If you look at the list of datatypes and ranges possible with the native option, https://www.mathworks.com/help/matlab/ref/audioread.html#output_argument_d0e9496 you will notice that the floating point formats only support -1 to +1, not general ranges of floating point numbers, so if the "original signal originally recorded by the microphone" was (for example) 2.173258 volts, then there is no way you could possibly get that out.
The documentation for the MTS300 / MTS310 sensing modules for MOTE2 is not easy to find, but you can find the user manual at http://courses.ece.ubc.ca/494/files/MTS-MDA_Series_Users_Manual_7430-0020-04_B.pdf. If you examine section 3.1 you will see that the specifications for the microphone and for ADC2 are not given.
So... the implication is that you are going to need to manually calibrate a few of each board revision you work with, by presenting known frequency and amplitudes at known distances and seeing what you get out. And if you do that, you might as well calibrate it through to +/- 1.
Afnan H.
2017년 5월 27일
Walter Roberson
2017년 5월 28일
In short: if the absolute measurement matters instead of the relative measurement, then you need to do calibration (or simulate calibration).
If the absolute measurement matters, then you would probably be trying to calculate something like Sound Pressure Level, which you would not be able to directly calculate even if you knew the exact voltage reading in double precision, because without calibration (or a good set of specifications) you would not know how the voltage changes with pressure.
You might be interested in the paper https://npl.stanford.edu/~paul/web/pubs/FarshchiEtAlTBME2006.pdf "A TinyOS-Enabled MICA2-Based Wireless Neural Interface"
Jan
2017년 5월 28일
@Star Strider: You wrote:
As you mentioned, audioread normalises the output to a range of ±1
Does it? I've tried it with some files:
S = audioread(FileName);
max(abs(S(:))
and got values smaller than 1.0 . audioread does not normalize the signal.
Afnan H.
2017년 5월 28일
Walter Roberson
2017년 5월 28일
audioread converts file integer data according to internal datatype such that the minimum of the datatype maps to -1 and the maximum maps to +1 (or a single step before +1)
Jan
2017년 5월 28일
@Walter: I see this in the documentation of audioread also:
If you do not specify dataType, or dataType is 'double', then y
is of type double, and matrix elements are normalized values
between −1.0 and 1.0.
Now unzip the attached file to snap.wav and run (in R2016b):
S = audioread('snap.wav');
min(S, [], 1)
% -0.37420654296875 -0.527923583984375
max(S, [], 1)
% 0.465606689453125 0.600860595703125
Does not look normalized. What am I missing?
S = audioread('snap.wav', 'native')
replies an int16 matrix.
I find also in doc audioread:
Note: Where y is single or double and the BitsPerSample is 32 or
64, values in y might exceed −1.0 or +1.0.
This is not a normalization also.
Walter Roberson
2017년 5월 29일
The normalization is according to what the internal data type can hold, not according to the stored range of data.
Jan
2017년 5월 29일
@Walter: Thanks.
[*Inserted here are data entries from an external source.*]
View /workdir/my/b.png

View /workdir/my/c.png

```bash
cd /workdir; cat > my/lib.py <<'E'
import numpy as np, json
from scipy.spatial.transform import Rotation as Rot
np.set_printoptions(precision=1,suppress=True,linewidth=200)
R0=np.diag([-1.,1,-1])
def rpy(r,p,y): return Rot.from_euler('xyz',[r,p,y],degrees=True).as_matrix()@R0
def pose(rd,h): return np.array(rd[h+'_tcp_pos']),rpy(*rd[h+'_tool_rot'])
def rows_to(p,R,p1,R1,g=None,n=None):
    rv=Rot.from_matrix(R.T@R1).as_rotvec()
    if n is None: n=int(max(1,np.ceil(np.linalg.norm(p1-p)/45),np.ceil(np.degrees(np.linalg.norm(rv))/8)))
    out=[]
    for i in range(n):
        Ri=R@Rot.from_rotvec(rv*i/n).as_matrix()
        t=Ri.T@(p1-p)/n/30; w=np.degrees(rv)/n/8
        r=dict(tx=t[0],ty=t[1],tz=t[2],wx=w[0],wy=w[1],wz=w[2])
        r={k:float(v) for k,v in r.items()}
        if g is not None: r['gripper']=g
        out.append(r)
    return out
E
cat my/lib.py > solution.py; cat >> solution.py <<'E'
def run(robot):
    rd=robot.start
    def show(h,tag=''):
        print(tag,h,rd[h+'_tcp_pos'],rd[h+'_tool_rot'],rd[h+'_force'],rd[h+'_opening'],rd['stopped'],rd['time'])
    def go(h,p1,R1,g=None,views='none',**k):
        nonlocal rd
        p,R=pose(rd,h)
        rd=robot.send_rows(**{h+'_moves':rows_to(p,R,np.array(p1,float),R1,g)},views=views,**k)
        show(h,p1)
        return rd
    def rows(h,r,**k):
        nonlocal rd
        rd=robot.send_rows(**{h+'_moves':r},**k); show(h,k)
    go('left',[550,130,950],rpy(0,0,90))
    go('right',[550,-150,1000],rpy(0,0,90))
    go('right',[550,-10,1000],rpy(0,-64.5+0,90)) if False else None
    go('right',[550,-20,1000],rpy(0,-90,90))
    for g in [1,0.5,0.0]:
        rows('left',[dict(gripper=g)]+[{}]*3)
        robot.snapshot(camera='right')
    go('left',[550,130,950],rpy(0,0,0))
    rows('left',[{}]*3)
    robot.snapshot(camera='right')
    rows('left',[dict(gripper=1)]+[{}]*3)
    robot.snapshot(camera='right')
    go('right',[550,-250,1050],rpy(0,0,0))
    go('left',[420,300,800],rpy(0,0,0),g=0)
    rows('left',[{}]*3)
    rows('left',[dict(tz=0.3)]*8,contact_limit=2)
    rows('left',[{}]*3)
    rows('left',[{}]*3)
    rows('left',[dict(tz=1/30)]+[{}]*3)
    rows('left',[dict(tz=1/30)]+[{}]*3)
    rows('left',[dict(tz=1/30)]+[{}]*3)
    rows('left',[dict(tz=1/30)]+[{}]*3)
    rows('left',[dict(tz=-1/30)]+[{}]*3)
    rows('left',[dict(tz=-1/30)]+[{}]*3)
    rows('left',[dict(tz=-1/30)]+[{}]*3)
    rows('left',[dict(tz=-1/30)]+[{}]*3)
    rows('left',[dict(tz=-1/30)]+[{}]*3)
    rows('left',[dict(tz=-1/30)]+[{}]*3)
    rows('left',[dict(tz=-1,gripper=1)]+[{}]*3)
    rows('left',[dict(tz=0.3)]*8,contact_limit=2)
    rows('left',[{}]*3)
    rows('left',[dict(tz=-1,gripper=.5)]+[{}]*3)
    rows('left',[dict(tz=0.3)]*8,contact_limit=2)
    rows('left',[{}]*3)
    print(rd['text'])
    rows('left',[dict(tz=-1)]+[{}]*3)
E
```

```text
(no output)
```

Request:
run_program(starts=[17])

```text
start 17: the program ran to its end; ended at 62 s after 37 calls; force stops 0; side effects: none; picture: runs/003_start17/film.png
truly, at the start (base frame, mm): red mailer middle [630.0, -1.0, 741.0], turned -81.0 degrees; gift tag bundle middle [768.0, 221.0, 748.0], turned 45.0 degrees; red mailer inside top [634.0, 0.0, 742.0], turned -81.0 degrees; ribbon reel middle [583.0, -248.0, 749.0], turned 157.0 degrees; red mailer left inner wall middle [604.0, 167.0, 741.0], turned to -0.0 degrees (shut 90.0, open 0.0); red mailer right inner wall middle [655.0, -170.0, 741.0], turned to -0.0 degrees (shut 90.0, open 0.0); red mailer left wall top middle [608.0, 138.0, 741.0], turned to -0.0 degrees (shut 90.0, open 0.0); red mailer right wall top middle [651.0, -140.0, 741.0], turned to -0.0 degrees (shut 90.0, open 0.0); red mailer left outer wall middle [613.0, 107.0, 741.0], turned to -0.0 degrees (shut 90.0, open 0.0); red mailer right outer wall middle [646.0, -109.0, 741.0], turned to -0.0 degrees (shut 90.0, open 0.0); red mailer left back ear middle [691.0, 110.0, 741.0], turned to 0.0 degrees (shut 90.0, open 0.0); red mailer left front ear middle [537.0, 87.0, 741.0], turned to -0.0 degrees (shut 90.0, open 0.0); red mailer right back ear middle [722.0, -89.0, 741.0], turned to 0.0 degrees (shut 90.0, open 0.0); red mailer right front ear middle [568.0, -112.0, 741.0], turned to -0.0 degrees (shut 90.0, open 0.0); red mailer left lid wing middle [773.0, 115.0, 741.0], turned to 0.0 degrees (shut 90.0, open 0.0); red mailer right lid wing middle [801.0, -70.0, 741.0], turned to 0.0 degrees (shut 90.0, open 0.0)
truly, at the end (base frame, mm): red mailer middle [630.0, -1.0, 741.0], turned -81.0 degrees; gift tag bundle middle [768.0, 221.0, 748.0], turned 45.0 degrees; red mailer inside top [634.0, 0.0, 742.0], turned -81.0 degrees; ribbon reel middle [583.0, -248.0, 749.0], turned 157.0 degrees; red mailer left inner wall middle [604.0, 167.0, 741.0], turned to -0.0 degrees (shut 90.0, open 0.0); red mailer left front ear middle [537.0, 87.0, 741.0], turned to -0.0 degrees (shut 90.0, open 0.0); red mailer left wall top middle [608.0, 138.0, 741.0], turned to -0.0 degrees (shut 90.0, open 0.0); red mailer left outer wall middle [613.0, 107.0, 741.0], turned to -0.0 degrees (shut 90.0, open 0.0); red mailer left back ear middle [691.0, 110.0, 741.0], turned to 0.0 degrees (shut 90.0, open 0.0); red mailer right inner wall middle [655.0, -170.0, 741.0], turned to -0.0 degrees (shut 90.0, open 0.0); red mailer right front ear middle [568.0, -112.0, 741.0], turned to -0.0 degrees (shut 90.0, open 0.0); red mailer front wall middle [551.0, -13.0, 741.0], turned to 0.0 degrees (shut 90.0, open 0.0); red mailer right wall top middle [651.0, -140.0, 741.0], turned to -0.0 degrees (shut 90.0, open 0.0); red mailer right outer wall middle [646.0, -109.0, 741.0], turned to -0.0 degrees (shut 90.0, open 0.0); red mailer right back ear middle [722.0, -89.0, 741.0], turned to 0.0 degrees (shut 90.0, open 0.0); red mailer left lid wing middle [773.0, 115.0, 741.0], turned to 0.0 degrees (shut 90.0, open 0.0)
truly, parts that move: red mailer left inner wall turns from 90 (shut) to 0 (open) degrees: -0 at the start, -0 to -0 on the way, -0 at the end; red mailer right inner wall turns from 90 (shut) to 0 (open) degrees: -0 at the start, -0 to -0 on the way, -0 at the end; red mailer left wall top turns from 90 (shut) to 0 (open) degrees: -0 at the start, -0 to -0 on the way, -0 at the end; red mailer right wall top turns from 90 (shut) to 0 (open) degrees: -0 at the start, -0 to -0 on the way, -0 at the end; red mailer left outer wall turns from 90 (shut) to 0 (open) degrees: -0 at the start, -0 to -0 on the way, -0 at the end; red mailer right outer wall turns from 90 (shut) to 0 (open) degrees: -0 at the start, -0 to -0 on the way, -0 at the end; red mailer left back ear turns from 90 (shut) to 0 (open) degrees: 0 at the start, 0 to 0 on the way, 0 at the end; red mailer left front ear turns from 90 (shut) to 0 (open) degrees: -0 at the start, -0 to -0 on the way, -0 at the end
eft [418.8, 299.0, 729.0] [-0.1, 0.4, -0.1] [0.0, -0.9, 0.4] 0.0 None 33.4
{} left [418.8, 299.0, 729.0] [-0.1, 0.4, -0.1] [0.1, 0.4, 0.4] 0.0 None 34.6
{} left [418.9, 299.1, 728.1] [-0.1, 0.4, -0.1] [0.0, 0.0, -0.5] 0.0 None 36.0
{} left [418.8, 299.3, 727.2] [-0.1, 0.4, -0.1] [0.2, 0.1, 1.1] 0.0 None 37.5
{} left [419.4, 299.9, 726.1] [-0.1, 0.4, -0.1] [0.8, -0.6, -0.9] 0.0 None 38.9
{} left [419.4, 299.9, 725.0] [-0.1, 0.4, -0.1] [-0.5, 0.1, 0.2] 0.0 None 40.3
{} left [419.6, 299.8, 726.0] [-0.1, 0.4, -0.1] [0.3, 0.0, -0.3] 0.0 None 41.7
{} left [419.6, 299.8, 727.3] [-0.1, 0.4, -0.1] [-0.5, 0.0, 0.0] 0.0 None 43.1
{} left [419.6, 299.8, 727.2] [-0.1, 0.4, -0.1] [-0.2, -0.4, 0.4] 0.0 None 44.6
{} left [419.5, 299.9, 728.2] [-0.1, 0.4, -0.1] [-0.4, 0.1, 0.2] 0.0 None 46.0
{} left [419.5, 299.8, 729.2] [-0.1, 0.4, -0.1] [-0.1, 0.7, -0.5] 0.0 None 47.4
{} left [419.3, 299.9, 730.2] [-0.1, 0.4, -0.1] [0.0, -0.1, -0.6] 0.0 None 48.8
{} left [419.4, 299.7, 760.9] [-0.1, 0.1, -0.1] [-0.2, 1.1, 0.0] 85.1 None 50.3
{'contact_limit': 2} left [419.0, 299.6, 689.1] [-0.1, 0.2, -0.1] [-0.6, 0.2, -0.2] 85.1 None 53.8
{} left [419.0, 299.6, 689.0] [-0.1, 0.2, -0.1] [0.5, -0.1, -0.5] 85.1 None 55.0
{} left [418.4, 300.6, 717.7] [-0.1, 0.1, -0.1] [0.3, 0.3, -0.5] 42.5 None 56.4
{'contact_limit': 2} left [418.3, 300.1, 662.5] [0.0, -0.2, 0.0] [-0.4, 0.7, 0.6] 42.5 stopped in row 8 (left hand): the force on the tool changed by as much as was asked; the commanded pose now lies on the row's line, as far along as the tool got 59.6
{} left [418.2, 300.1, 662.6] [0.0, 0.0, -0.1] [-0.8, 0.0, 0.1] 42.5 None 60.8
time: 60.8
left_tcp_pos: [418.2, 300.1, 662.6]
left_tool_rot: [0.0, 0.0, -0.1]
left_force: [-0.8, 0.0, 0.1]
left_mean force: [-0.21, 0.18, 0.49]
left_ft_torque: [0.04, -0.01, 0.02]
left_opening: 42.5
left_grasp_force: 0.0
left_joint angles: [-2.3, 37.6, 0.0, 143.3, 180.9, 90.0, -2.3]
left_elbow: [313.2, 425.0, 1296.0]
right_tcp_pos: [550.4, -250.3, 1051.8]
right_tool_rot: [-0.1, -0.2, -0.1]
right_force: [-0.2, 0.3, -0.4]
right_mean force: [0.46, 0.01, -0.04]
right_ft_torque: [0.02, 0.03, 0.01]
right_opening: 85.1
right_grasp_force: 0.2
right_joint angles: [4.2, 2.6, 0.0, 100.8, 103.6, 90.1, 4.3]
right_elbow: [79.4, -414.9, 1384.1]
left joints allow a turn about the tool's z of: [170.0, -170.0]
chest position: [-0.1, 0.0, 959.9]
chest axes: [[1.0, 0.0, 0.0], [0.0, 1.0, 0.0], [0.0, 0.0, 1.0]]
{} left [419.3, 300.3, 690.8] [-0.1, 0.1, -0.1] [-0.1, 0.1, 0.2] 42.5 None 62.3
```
Ah, I think I get is slowly: When the signal is stored as int16, the values -32768 and 32767 are scaled to [-1, +1 - e] (with a tiny e such that 0 is still 0 inspite of the tiny asymmetry). And if the maximum value is 17, the output of audioread will be 17/32768.
This means that audioread scales the range, but not the actual signal. Then "normalized values between −1.0 and 1.0" is misleading, at least for me. I ask TMW if they could improve the help text.